Con la primera calada, la memoria que llega a mí esta vez es la de una cara de admiración que llegaba desde un rincón del parque. Dos ojos negros gritaban que querían conocerme, ser parte de mí. Cuando me quise dar cuenta ya la acompañaba a casa cada día, guardando su mano entre las mías. Al llegar a su portal, un beso y dos caricias. Reunidos con más gente, al principio discretos, rozándonos las manos bajo un abrigo, besándonos a escondidas. Tiempo después perdimos las ganas de ocultarnos: nos besábamos en cualquier lugar, rodeados de cualquier grupo de personas sin ningún tipo de reparo. Nos queríamos, eso era innegable.

La segunda calada me confirmó que nadie supo nunca la verdad. Los mismos labios que hoy sujetan un cigarro son los que no tenían necesidad de ello cuando podían rozar su piel. Los mismos dedos que sujetan el sobre cilíndrico en el que caben mis recuerdos son los que un día acariciaron todos sus rincones. No quedó un punto inexplorado, ni un lunar desconocido. Nadie lo supo. Devuelvo el cigarro manteniendo el humo en mis pulmones. Puedo estar seguro, nadie lo supo.
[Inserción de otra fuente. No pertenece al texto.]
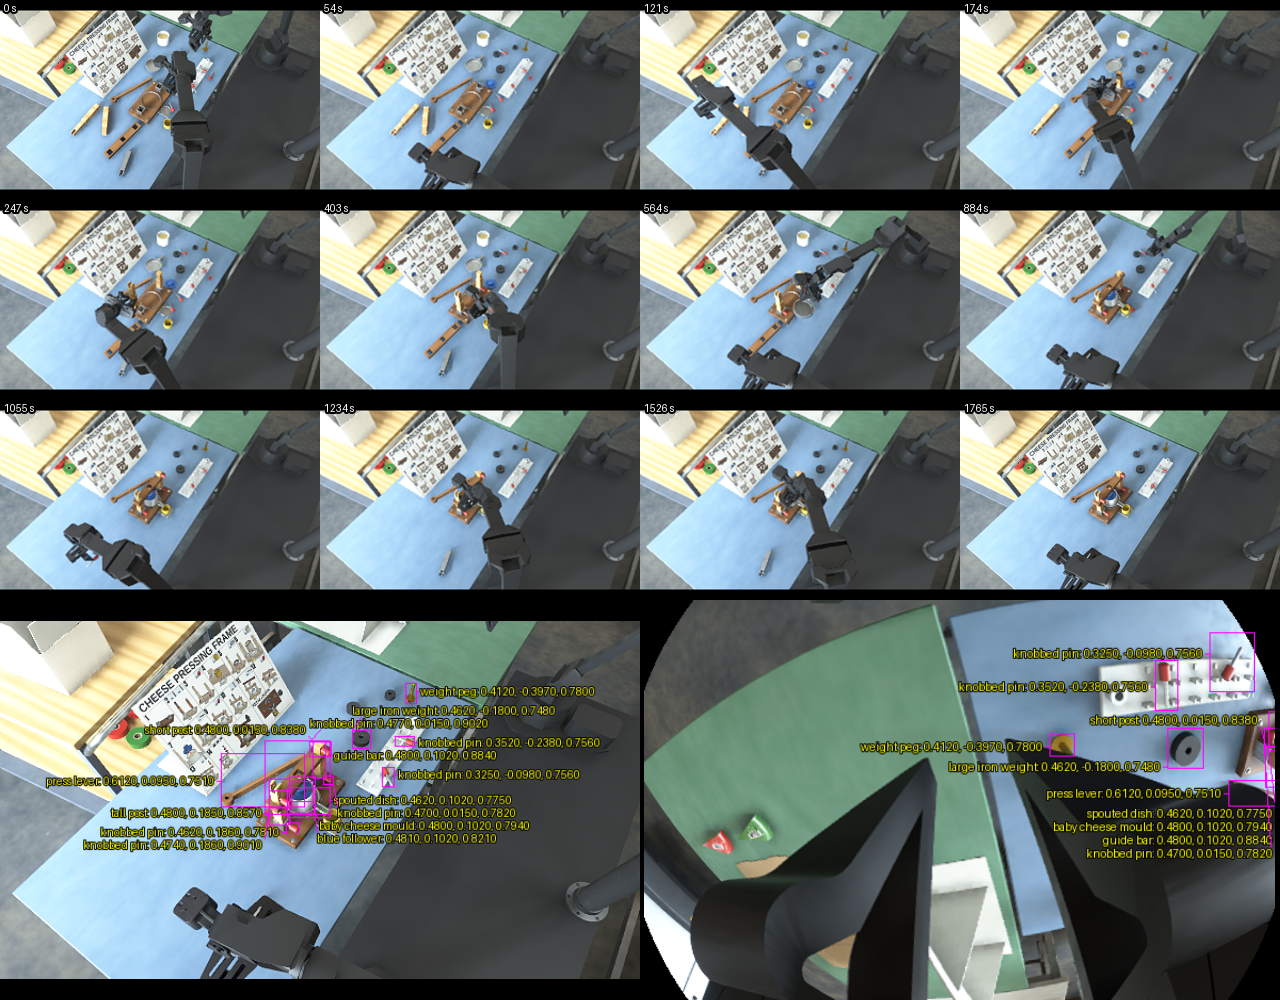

Nadie conoció nuestras tardes de domingos. Nadie nos acompañó en el parque ni supo lo que ahí pasaba. Era, de verdad, amor. Era sentir, era querer. Era nacer, pero al revés: yo era un niño al salir de Ella, pero cuando estaba dentro no era nada, un cuerpo solamente útil para guardar un sentimiento. Ni siquiera eso. Mi cuerpo no era lo suficientemente grande como para albergar tanto querer. Quise con todas mis fuerzas que aquello no tuviera fin. Y se convirtió en eterno. Dicen que hay que tener cuidado con los sueños, porque a veces se cumplen. Se cumplieron. Los domingos nunca se borraron de mi mente. Cada noche vuelven a hacerme viajar a aquellos tiempos en los que fui feliz. Recibo el cigarro una vez más y al soltar el humo de la última calada vuelvo a la realidad.

Estamos a solas. Ella me enseña un paquete que tan solo unas horas atrás había guardado veinte pequeñas dosis de nicotina y alquitrán, alineadas de forma tan precisa que apenas quedaba espacio entre ellas. Ahora está vacía. Frente a nosotros podemos ver el fin del atardecer: el sol ha ido bajando durante los últimos minutos, quizá horas que hemos pasado juntos. Vemos la última huella de sol hundirse en la mar, y justo en el momento en que desaparece bajo el agua, un rayo verde ilumina el cielo, la mar y nuestras caras durante una fracción de segundo. Después, todo queda en silencio. Todo queda oscuro.